The nine card solid most closely represents a Triangular Prism. I made this one on accident. I started trying to fit each cut together without realizing I had three cards left on the table. Six total faces, three square faces and two triangular faces on the ends. Six large triangular holes, three square holes, two small triangular holes. Each square face has two of the same number on one “diagonal” and two of the same suit on the other “diagonal.” Each triangular face has one of each suit and one of each number, these only came together once I figured out how to do the square face symmetries. On each vertex, two cards have the same number and one of those cards shares its suit with the other card. Looking at the top of each long edge, there's a diagonal of all one suit, and the other diagonal is all one number.
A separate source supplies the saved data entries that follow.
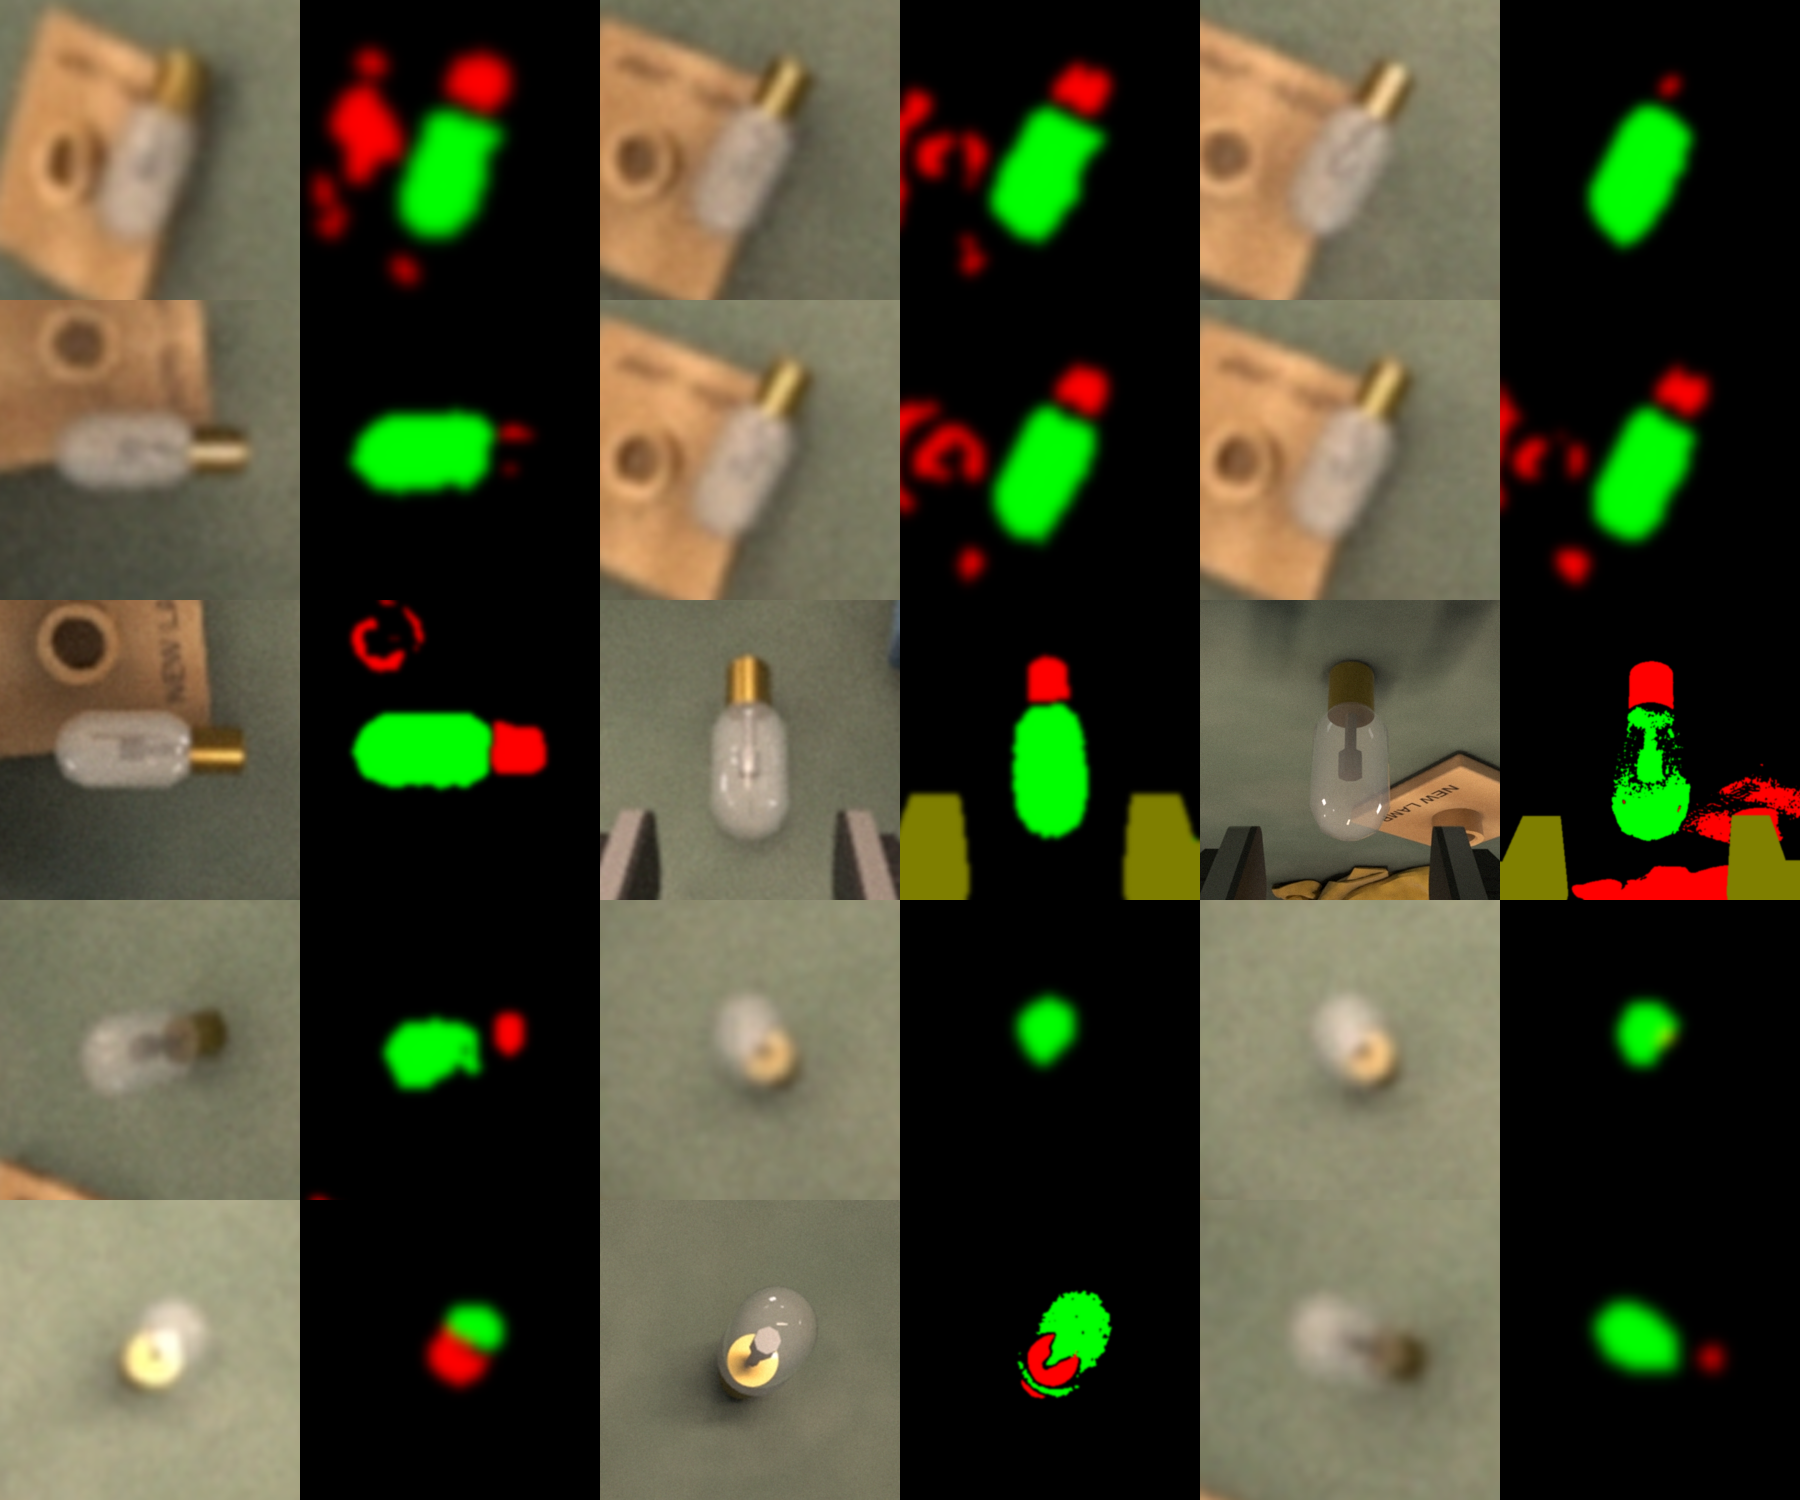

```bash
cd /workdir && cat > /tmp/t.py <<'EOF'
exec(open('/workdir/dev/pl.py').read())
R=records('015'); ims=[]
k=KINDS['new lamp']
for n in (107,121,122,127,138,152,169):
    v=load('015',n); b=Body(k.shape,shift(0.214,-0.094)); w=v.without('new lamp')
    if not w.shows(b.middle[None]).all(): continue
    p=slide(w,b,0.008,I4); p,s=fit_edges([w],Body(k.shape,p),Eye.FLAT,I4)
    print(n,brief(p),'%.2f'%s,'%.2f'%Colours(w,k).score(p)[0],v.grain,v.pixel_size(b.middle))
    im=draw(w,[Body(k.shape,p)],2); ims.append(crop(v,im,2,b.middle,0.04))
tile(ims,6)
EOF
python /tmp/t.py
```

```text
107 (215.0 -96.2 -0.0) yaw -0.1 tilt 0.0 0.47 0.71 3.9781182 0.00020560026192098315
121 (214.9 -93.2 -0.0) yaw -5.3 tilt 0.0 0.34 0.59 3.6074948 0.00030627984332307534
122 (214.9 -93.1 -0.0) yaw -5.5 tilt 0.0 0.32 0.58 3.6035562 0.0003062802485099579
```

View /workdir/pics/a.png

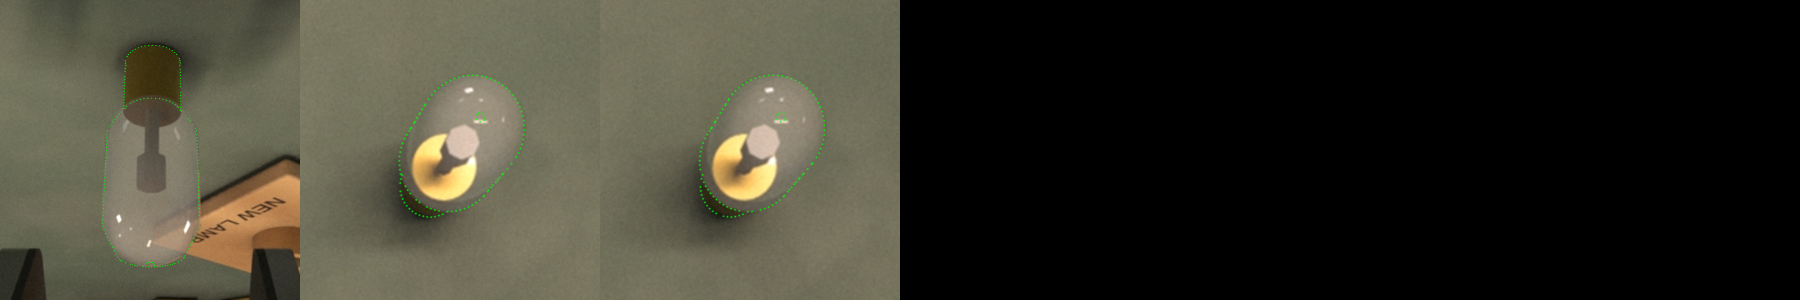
The shape that looks kind of like a cube has 12 cards. Possibly a cuboctohedron. Six faces, eight vertices. Six square holes, eight large triangular holes, no smaller triangular holes, which means there are 14 tunnels to the center. The top and bottom have all one color, one is red the other black. Every other face has both colors. Each face has two different suites and two different numbers, one number of each of the two suits. No number touches another card of its own number. Each of the eight vertices has a 9, 10 and Q. Four of the vertices have all the same suit and four have three different suits. There are six square symmetry axes, one from each face. There are six triangle axes from the vertices. I believe the two card symmetry axes connect the corners. So each number is in a two card symmetry with its number in the other color. Like the 10 of spades and the 10 of hearts. The exception is the 9s which match up with the 9 of the same color. This makes me wonder if somehow I could change the order of the 9s to make those two card symmetries alike with all of the ranks.





I also attempted to make an object with a pentagonal face, trying to use 15 cards. The pentagonal face did not work out though. The cards were too slippery to stay together. I also suspect the angle wasn't quite right to do more than four cards on one face.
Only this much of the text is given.